Human beings in America, I fax, are separated by how they pronounce the word draw. Draw. Drawr. Drawl, with an l at the end of it. The l is for Live your life. Live your life is what the tattoo said on the lady in line at the liquor store who, when I neglected to notice an open cashier, growled at me that we weren’t getting any younger. I had been daydreaming about drinking coffee, and when she growled I stared at the tattoo for a few seconds, snapping out of it. In not one of those seconds did either of us get any younger.

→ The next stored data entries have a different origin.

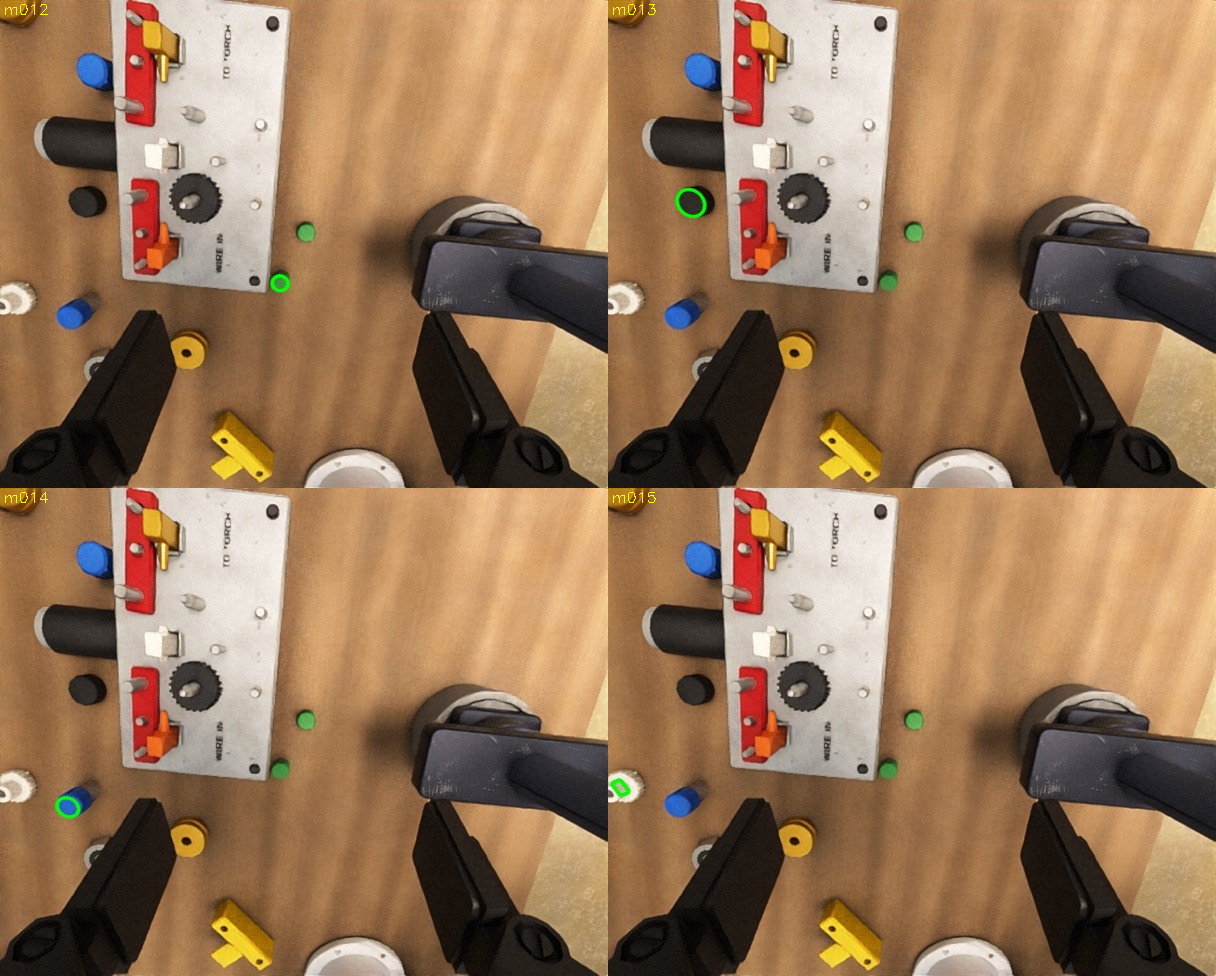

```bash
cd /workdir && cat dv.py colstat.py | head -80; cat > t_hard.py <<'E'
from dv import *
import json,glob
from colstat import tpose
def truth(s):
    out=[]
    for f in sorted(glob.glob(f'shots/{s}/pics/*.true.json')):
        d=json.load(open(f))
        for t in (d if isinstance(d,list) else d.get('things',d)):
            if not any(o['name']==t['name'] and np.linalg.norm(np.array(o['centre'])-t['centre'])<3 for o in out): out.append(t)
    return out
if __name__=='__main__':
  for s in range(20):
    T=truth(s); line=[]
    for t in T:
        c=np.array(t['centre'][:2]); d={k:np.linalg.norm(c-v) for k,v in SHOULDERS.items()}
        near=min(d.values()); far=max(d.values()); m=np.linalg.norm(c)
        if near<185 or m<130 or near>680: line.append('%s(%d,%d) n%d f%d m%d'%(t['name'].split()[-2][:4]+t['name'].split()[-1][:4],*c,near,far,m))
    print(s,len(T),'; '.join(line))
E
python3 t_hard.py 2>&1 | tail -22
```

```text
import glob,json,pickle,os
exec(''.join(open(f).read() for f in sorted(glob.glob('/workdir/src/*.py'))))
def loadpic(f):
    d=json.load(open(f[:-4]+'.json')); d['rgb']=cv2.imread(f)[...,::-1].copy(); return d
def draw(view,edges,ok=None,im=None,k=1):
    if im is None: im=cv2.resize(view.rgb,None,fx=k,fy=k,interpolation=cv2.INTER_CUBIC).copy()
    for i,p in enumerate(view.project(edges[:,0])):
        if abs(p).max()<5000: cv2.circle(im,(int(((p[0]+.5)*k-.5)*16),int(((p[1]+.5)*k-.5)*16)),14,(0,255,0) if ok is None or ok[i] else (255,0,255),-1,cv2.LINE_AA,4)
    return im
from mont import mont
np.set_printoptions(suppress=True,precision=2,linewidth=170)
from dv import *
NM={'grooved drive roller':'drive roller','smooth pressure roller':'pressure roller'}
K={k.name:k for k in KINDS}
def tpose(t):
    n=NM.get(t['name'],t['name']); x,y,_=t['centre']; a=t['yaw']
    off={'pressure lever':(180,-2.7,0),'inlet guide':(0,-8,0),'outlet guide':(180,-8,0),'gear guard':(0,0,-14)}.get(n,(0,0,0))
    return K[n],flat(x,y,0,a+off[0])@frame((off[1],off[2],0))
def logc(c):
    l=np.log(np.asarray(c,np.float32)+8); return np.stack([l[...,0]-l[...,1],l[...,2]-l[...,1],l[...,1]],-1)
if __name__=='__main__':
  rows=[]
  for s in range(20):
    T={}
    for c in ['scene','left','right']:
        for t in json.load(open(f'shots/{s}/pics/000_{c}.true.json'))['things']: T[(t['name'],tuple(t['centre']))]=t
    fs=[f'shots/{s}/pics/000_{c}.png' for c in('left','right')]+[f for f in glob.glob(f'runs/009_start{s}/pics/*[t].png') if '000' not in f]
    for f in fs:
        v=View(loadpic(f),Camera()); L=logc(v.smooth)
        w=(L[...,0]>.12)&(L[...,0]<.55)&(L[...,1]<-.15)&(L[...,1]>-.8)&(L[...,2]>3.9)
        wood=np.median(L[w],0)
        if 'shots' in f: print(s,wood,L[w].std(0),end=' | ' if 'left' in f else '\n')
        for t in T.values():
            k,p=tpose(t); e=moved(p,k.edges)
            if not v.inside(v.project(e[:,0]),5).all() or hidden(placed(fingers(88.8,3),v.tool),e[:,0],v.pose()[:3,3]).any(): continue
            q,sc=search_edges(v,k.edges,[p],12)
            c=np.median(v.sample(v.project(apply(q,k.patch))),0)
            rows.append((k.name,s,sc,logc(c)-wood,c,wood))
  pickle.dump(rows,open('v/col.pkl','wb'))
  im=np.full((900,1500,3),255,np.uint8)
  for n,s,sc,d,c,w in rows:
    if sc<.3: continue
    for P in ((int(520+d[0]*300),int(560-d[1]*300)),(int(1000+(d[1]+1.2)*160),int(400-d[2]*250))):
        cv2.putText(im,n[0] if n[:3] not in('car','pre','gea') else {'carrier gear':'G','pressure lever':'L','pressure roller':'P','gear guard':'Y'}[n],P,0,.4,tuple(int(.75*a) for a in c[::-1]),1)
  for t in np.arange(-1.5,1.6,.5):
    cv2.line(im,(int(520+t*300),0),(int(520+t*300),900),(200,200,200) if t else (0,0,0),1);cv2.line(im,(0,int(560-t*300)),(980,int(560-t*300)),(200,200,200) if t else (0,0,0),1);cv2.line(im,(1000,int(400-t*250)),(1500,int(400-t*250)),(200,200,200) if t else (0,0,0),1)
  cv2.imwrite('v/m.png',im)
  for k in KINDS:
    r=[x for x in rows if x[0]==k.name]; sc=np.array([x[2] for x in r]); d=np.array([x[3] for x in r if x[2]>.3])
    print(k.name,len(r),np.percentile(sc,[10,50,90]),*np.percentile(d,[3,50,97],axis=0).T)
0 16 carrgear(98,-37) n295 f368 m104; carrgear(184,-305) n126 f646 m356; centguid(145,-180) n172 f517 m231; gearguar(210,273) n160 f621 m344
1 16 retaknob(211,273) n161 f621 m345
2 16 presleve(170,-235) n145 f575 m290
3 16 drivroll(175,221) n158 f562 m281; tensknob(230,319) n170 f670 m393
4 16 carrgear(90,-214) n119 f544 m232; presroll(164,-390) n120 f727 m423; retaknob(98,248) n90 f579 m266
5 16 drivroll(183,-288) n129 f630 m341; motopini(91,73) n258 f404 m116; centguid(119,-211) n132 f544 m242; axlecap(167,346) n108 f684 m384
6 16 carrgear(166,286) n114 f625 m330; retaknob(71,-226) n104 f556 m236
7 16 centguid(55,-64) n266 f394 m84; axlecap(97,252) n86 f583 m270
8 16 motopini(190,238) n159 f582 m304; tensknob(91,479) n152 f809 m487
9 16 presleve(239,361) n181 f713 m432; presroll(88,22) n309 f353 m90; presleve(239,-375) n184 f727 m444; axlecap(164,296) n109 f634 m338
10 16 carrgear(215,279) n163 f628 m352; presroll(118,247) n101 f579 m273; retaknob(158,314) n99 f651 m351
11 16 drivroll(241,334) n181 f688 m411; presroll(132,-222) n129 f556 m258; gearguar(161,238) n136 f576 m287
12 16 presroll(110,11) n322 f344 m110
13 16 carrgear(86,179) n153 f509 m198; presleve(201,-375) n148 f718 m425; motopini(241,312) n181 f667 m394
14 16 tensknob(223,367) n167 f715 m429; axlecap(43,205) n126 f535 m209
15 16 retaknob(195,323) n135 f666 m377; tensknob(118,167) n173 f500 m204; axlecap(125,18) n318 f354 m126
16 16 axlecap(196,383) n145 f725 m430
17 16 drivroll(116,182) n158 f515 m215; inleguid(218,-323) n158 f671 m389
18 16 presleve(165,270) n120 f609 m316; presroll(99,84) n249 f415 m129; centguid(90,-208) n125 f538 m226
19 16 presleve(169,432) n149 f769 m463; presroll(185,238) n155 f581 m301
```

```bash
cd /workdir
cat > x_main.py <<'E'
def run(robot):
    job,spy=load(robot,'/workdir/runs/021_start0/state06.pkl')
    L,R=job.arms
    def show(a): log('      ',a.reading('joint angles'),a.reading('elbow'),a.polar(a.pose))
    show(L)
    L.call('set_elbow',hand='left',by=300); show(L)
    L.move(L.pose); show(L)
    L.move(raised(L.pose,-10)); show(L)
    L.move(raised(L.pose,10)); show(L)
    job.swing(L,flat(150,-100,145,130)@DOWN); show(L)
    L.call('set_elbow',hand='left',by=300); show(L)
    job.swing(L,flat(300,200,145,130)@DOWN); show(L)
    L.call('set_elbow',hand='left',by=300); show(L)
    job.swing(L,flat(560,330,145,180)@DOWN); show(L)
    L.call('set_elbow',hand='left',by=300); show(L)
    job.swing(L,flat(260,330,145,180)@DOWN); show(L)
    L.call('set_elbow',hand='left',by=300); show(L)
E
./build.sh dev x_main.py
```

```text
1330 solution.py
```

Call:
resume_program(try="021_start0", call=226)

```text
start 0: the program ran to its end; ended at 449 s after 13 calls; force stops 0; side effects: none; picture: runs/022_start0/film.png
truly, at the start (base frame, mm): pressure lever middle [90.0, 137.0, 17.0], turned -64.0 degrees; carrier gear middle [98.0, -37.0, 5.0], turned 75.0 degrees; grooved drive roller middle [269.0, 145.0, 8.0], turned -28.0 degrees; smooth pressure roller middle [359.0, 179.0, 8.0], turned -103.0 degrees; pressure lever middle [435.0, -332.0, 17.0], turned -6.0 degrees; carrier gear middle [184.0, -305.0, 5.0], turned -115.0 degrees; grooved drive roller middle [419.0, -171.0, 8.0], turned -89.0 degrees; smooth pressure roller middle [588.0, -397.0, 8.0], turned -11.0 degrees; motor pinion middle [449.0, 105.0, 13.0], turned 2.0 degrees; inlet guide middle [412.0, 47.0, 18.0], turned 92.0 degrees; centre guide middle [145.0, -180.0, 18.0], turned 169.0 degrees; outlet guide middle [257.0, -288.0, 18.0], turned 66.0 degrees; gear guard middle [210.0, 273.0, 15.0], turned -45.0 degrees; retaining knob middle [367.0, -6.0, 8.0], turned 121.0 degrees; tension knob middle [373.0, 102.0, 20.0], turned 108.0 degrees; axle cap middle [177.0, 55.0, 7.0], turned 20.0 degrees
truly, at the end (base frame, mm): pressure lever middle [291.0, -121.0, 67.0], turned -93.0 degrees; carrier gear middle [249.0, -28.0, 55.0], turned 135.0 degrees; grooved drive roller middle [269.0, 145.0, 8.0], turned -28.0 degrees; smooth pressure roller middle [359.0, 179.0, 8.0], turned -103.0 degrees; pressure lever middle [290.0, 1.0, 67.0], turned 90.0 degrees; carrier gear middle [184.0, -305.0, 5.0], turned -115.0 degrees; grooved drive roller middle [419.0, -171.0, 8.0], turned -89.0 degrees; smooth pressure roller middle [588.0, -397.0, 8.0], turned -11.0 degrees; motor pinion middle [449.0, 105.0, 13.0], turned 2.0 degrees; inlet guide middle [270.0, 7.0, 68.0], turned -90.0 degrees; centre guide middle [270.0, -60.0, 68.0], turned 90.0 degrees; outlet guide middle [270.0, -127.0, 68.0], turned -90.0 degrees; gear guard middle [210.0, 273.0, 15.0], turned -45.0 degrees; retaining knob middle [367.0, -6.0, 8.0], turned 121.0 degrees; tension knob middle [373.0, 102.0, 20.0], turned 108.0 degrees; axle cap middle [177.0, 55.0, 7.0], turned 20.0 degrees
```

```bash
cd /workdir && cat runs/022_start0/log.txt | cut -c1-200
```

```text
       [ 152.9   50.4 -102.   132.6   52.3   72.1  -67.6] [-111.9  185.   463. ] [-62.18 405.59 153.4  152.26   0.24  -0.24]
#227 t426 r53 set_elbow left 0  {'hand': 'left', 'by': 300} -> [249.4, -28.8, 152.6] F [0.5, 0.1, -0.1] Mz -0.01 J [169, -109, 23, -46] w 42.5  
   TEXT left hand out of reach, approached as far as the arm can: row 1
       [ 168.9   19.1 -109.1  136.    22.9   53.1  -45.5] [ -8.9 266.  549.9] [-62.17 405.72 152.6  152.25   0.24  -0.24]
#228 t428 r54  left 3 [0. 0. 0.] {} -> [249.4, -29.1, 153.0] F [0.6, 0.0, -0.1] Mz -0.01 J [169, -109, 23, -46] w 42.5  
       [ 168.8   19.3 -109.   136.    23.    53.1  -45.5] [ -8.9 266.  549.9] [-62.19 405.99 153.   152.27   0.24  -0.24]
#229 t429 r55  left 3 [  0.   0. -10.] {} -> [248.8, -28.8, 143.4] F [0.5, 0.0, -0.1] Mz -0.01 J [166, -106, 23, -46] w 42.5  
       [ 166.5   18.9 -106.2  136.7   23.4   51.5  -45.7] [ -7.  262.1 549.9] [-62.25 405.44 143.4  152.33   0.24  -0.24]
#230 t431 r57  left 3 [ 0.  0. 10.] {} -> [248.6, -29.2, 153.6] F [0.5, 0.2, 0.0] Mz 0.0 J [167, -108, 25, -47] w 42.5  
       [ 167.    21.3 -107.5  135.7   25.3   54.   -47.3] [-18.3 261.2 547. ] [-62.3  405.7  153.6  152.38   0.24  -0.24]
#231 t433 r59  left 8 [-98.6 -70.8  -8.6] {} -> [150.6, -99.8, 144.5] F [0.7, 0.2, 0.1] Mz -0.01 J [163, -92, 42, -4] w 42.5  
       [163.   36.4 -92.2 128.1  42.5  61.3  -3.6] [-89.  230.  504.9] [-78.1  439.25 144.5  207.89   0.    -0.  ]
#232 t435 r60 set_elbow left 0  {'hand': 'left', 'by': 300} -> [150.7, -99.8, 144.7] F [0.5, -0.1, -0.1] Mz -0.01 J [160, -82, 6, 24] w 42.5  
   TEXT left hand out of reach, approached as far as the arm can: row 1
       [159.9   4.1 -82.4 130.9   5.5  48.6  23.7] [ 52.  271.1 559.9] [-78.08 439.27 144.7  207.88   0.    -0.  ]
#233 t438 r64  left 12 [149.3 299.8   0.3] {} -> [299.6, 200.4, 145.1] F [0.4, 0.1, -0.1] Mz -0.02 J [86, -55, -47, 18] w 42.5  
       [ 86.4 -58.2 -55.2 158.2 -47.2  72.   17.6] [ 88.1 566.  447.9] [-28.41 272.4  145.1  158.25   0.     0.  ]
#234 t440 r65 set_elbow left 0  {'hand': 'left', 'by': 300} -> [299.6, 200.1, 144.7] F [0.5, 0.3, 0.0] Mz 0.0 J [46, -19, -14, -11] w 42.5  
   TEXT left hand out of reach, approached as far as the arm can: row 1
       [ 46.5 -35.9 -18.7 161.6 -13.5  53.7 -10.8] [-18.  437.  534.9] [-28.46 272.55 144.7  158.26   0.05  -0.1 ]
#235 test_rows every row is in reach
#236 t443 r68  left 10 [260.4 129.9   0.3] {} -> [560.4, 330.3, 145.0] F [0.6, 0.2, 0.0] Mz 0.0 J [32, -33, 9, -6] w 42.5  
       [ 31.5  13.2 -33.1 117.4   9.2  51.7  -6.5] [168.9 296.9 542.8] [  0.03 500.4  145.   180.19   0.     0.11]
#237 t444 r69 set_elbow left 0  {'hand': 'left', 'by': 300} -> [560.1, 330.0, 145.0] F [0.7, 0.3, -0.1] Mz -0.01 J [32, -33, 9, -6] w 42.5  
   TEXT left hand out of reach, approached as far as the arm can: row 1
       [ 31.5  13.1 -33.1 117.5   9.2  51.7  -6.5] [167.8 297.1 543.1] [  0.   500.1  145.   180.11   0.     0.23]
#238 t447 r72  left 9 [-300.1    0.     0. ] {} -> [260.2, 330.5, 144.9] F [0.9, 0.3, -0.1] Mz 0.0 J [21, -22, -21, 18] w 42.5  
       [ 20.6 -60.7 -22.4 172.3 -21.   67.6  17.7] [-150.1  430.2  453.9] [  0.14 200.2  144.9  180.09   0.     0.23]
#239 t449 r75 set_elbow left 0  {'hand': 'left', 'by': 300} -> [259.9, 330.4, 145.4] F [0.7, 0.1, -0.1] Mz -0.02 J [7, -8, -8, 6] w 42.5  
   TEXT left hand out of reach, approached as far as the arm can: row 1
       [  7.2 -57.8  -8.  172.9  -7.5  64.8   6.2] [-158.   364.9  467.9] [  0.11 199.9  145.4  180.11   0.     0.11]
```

As a child on Planet Cricket Rice, I lay in bed trying to figure out a way I could know everyone on Planet Earth. America was easy, I could drive through it. Then I would send a letter to one person in every country and they could tell their friends and I could know everyone by association. But language was a problem and I didn’t know every country’s name and I used to get panicky and red-eyed about it.

I have other responsibilities at my job. I seat clients who have problems and are waiting for solutions. Sometimes the person with solutions is late. When people are late to meet me, I assume it’s because they lost track of time while planning my surprise birthday party. I worry; will they remember I like chocolate on chocolate? But most human beings don’t like when other people are late. They get frowny-faced and huffy. So I entertain the clients who wait for solutions. I make the candy jar talk or I tell them I have a friend who has vintage ice-cube trays. You pull a silver crank to release the cubes. I say, Would you like to own vintage ice-cube trays? Normally they say yes because, when they are waiting, human beings can be very participatory. Then I say, Not me! I don’t need getting ice to be a charming experience! I pretend to be very anti — vintage ice-cube tray. In this way I yank the tablecloth out from under the bottle of wine and candle of the conversation.